> Porsche leads Craft-Bamboo’s Cao and Morad home
> Silver win and third overall for Harmony’s Ferrari
> Yuan/Ye add second Silver-Am victory; Okura/Hamaguchi take Am honours
> Result: Sepang Race 2
Lu Wei and Laurin Heinrich clinched a commanding victory from pole position in Fanatec GT World Challenge Asia Powered by AWS’s second 60-minute race at Sepang.
The Origine Motorsport Porsche was never troubled after Heinrich pulled nine seconds clear of Daniel Morad in the opening stint before Lu took the chequered flag 14 seconds ahead of the same Mercedes-AMG also driven by Cao Qi. The result was a tonic of sorts for Craft-Bamboo’s #30 crew, whose Race 1 podium chances were ended by a puncture.
Absolute Racing’s post-race penalty for final lap contact with Climax’s #22 Mercedes-AMG promoted Harmony’s Silver class-winning Ferrari shared by Luo Kailuo and Liang Jiatong to third overall.
Silver-Am was won for the second time this weekend by Origine’s other 911 despite Yuan Bo and Leo Ye Hongli serving a five-second success penalty for their Race 1 overall podium. Further back, The Spirit of FFF Racing’s Mineki Okura and Hiroshi Hamaguchi clinched Am victory in their Audi by passing AMAC’s Porsche on the final lap.
ORIGINE CRUISE TO VICTORY
Victory by 14 seconds was no less than Origine’s #4 Porsche deserved after Heinrich converted his Q2 pace – the German qualified 0.5s faster than anyone else – into a commanding lead by the end of the opening stint.
Markus Winkelhock’s spinning Audi helped the likes of Alessio Picariello, Joel Eriksson and Tsubasa Kondo make significant gains at turn one on the opening lap. But none of that concerned Heinrich who powered clear after initially holding off Morad, Ralf Aron, Fabian Schiller and the fast-starting Jordan Love.
Picariello and Eriksson both passed Love before the leading Pros all pitted towards the end of the 10-minute window. A short Full Course Yellow period triggered by Elegant Racing’s crashed Mercedes-AMG coincided with some of those stops, but the order and gaps were largely unaffected.
As such, Lu emerged with his healthy lead over Cao intact. And although it reduced initially, Origine’s Porsche eventually pulled clear of the Craft-Bamboo Mercedes-AMG which completed a relatively lonely race in second.
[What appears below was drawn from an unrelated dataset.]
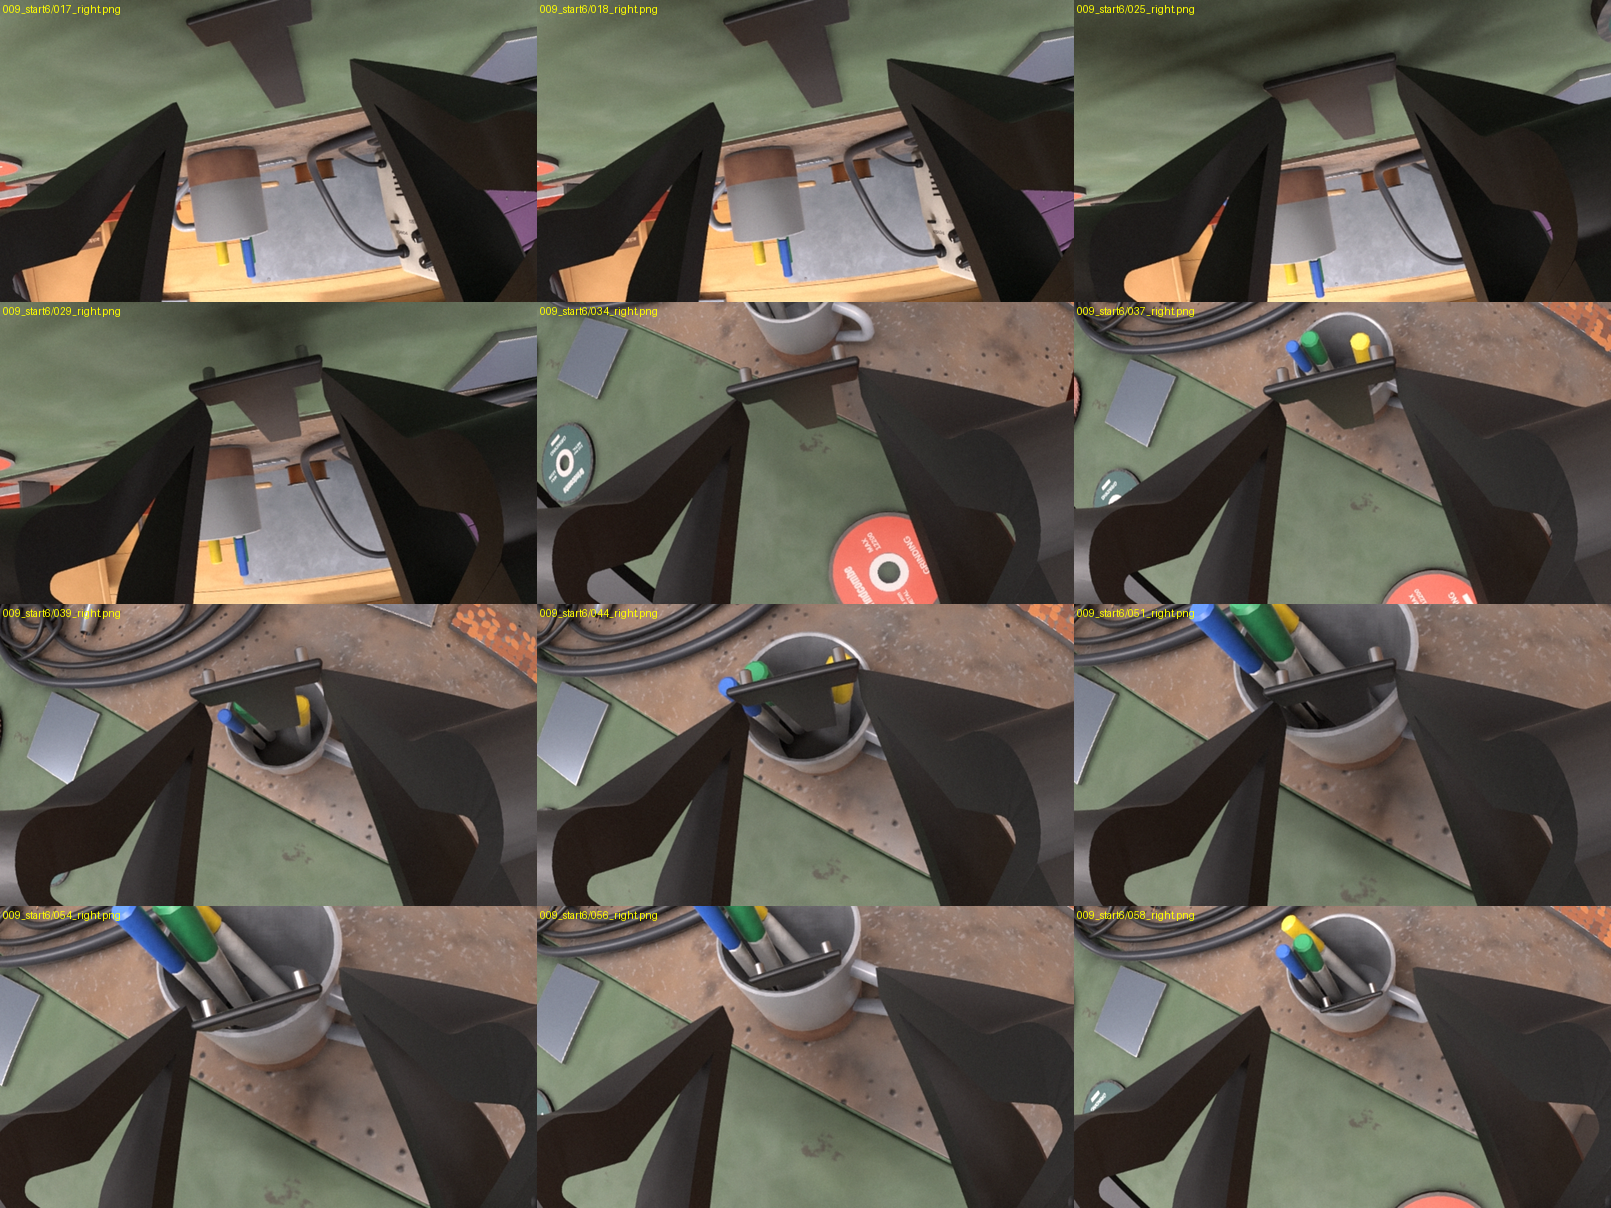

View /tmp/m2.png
Behind, Wang Zhongwei was also on course for a podium until Anthony Liu – who’d earlier passed Jeffrey Lee – tapped the Climax Mercedes-AMG into a spin at the final corner on the last lap. Liu continued to take third on the road but was penalised 33 seconds in lieu of a drive-through penalty before the podium ceremony took place.
That elevated Harmony’s Ferrari to the overall rostrum after the leading Silver-graded driver, Liang, passed several amateurs in the second stint. He was helped by the fierce battle for fourth that initially featured Lee and Prince Abu Bakar Ibrahim but eventually included Sun JingZu (Phantom Global Racing), Zhou Bihuang (VSR) and Min Heng (Climax Racing) who squabbled between themselves.
But the order became clearer once VSR’s Lamborghini completed a stop-go for a short pitstop and Climax’s Mercedes-AMG was black flagged for failing to serve a similar penalty. Those plus Liu’s extra time post-race elevated Ibrahim and Love’s Triple Eight JMR entry to fourth overall and third in Pro-Am, while Wang and Aron – who were one corner away from an overall podium – salvaged fifth.
There was a second Silver-Am win for Yuan and Ye whose Porsche was part of the racing incident that spun Winkelhock around at the start. Ye dropped four places to eighth as a result but remained in contention to give Yuan a chance in the second stint. However, their cause was also undoubtedly helped by the black flag that accounted for erstwhile class leaders Min and Jaylyn Robotham.
Audi Sport Asia Team Absolute’s James Yu and Akash Nandy were less than a second behind their class rivals in seventh, while Saturday’s winners Franky Cheng and Adderly Fong completed the top eight despite serving the maximum 15-second success penalty.
Lee and Schiller (Craft-Bamboo), and Hiroaki Nagai and Yuta Kamimura (Porsche Center Okazaki) rounded out the overall points scoring positions.
Further back, Liu and Picariello’s penalty dropped Absolute’s Porsche from third to 12th.
Next up it’s Chang International Circuit in Thailand, which hosts rounds three and four on May 10-12.